The building was built, according to tradition by Ghiţă Cuţui, pandour captain and his son, Constantin, around 1815.

The place where the forteress was built is tied to a tragic story in the captain’s life. A group of Turkish people from the Ada-Kaleh Island kidnapped Ghiţă Cuţui’s wife. For the ransom, the pandour sold part of his land, building afterwards the Cuţui fortress. Constantin Cuţui built the Saints Emperors Constantin and Elena church in 1836, the painting being completed in 1840 at the expense of his son, Mihalache. The fortress house was devastated by the German occupation troops, in 1916 and after 1930 Constantin I. Cuţui and Ioana Cuţui attempted a restoration, with no success. After 1954 the Cuţui fortress remained in ruin until 1963, when architect Iancu Atanasescu creates the restoration project and from 1965 the project is taken over by architect Rodica Manciulescu who continues the works until their completion, in 1968. Until 1990, a ethnographic museum functioned here.

The brick construction is rectangular on two levels. The basement, on the ground floor has very thick walls that support a cylindrical arch sustained on five double arches. The higher level is reached through an oak stairwell, the walls of the stairwell being penetrated by ramparts, through which the access to the fortress was protected. The first floor, where there is also the porch, has many rooms whose organization has suffered a few changes through time. The ceilings are of plastered timbers and the floor of wide oak boards. The verandah has trilobite arches, six on the main side and one at the free side towards the north-west. On the outside of the building, the facades are decorated with small panels place irregularly from the arches and large panels on the rest of the floor surface.

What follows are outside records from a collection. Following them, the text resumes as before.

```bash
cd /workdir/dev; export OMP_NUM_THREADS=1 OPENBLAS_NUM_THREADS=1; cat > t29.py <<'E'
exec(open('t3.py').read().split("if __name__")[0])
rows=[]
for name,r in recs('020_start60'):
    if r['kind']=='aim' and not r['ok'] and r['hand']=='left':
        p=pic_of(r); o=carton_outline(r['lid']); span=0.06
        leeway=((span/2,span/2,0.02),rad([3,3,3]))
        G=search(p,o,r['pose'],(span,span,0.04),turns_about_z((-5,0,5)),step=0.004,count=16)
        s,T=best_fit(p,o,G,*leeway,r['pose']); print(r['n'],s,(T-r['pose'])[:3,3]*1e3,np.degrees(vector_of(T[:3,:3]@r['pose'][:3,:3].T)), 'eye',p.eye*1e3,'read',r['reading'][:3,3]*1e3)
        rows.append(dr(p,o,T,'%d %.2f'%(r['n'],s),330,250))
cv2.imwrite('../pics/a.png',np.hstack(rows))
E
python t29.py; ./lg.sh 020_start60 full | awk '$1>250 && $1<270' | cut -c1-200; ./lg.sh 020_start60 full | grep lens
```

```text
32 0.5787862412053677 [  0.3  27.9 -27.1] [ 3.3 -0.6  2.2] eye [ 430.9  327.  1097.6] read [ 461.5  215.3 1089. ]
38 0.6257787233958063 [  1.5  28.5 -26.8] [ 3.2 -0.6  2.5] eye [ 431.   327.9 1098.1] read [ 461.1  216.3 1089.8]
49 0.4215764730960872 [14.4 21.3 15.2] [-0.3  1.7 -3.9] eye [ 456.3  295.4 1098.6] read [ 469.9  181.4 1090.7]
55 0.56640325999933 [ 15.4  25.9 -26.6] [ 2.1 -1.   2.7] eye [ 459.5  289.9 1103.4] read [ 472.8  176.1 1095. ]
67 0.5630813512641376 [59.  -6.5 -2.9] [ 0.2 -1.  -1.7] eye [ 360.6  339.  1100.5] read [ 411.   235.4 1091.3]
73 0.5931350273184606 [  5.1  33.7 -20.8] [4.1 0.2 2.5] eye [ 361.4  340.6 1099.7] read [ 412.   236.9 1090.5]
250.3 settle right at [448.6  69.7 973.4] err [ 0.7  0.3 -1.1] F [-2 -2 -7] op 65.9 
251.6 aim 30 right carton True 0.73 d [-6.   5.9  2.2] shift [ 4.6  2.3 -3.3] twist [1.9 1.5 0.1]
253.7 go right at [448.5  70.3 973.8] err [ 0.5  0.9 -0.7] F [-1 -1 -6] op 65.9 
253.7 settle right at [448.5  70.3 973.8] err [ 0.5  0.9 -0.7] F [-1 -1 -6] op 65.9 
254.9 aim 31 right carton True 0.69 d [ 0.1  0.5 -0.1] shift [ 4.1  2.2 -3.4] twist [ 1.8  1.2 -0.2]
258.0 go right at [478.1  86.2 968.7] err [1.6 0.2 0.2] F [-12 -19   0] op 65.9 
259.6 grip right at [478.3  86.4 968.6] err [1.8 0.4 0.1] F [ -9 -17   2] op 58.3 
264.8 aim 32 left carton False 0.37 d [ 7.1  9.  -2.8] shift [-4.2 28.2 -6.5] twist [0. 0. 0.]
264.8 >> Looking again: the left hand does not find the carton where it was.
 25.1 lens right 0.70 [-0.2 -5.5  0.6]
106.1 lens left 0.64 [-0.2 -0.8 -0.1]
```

The fortresses are fortified houses whose name comes from the Turkish word “zkule” that means tower. They were built by landowners on their estates in Oltenia to protect themselves against the Turkish gaggles (adalii, cirjalii, pazvangii) come from the Danube tribes. Their spread was wide across all of Oltenia and west Wallachia.

Close to the fortress there is the Saints Emperors Constantin and Elena church also known as Cuțui church which was built in 1836 by Constantin Cuţui, son of pandour captain Ghiţă Cuţui. Since the founder died in the meantime, the church was painted at the expense of his son Mihalache in 1840. Afterwards the church had a few transformations, being entirely paved with cement and having a new door. The brick church is in the shape of a ship with a verandah, a narthex, a nave and an altar with two steeples.